Utilization Analysis
In the mid-1990s, bookselling might have seemed an unlikely market sector for advanced informatics. After all, the basic business model was quite simple-offer a broad menu of items, accept orders from customers, fill the orders and collect the corresponding charges (not all that different from a clinical laboratory.) Yet Jeff Bezos saw an opportunity to do more, particularly around data analytics. The result is Amazon.com, which has been one of the enduring business successes of the dot-com era.³

As you browse books on Amazon, the Web site presents a broad range of information ranging from what other customers who viewed this book ultimately bought, to an accurate estimate of shipping times given the different shipping options. This information comes from aggregating and analyzing customer data. The resulting information-rich customer experience is one of the main reasons why Amazon's sales figures continue to grow within an otherwise dismal retail economy.

Like Amazon, laboratories have the opportunity to add additional information value to our customers (patients, physicians and other laboratories) by aggregating and mining the data that we generate. One example in our own laboratory is our ATOP^® (Analyzing Test Ordering Patterns™) program that screens for patterns of inappropriate laboratory utilization by physicians. The largest contributor to excess laboratory costs is inappropriate test ordering by physicians. This represents a huge opportunity for laboratories to steer local physicians toward more appropriate ordering patterns. But first, pathologists and laboratory managers need detailed data on what tests are being inappropriately ordered and by whom.

For example, suppose a laboratory receives an order for an HCV RIBA (recombinant immunoblot). For most patients receiving testing for HCV, the CDC recommends confirmation by viral load rather than by RIBA. But in the absence of other clinical information, it isn't possible for the laboratory to tell whether that isolated RIBA order is appropriate or not. On the other hand, suppose we knew the ratio of RIBAs to viral loads for that physician or clinic over a long time interval. For doctors following the CDC algorithm, that ratio is typically 1:10 or more. A lower ratio, say 1:2, would suggest wasteful overuse of RIBA.

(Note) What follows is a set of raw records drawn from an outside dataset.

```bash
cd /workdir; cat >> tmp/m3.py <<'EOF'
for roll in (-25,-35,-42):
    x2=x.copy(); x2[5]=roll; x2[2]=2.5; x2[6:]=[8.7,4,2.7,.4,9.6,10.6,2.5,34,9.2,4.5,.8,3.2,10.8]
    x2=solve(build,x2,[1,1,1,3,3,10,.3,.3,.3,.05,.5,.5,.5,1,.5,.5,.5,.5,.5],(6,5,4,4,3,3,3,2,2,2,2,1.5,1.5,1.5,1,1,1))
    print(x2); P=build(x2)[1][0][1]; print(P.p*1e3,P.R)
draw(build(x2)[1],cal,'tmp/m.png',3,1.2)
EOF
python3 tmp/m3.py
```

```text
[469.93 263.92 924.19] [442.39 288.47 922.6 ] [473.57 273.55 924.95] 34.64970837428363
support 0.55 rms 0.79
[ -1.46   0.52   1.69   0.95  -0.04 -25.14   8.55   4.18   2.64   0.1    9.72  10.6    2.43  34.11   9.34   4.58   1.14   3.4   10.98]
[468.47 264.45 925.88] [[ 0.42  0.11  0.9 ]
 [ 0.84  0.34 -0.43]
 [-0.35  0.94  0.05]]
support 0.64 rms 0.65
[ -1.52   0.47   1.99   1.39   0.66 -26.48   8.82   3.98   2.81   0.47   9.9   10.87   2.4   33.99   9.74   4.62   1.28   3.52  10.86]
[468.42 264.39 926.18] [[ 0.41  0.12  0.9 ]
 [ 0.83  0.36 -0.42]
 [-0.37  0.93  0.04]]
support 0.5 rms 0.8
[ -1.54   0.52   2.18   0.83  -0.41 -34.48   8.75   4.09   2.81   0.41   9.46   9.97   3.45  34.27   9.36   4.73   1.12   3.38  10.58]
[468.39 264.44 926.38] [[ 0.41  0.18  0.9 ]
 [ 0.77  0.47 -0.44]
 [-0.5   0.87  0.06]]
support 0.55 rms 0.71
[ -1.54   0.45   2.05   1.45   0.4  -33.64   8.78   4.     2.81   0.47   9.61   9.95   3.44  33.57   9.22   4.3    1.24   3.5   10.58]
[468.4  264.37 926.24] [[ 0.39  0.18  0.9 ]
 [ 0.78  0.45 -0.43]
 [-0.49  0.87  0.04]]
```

Besides ratios of tests within a single disease category, normalized test volumes across facilities often identify outlier ordering practices. Distributions of patient age, patient sex and/or test results can also be compared to the distributions we would expect if doctors are following available guidelines. Armed with this information, laboratory managers and pathologists can approach local clinician leaders to discuss strategies to improve patient care and save money.

Final Thoughts
Just as in professional baseball and bookselling, the most successful laboratories of the future will be those that embrace data analytics to improve their internal processes and provide more value to their customers. The software tools are widely available; now we just need laboratory professionals with the vision to take advantage of them.

Dr. Jackson is the medical director of Informatics at ARUP Laboratories and an assistant professor of Pathology at the University of Utah School of Medicine.

References

1. Lewis MM. Moneyball: The art of winning an unfair game. New York: W. W. Norton & Company, 2003.

2. Beane B, Gingrich N, Kerry J. How to take American health care from worstto first. New York Times. Oct. 24, 2008.

3. Amazon. Accessed: www.amazon.com.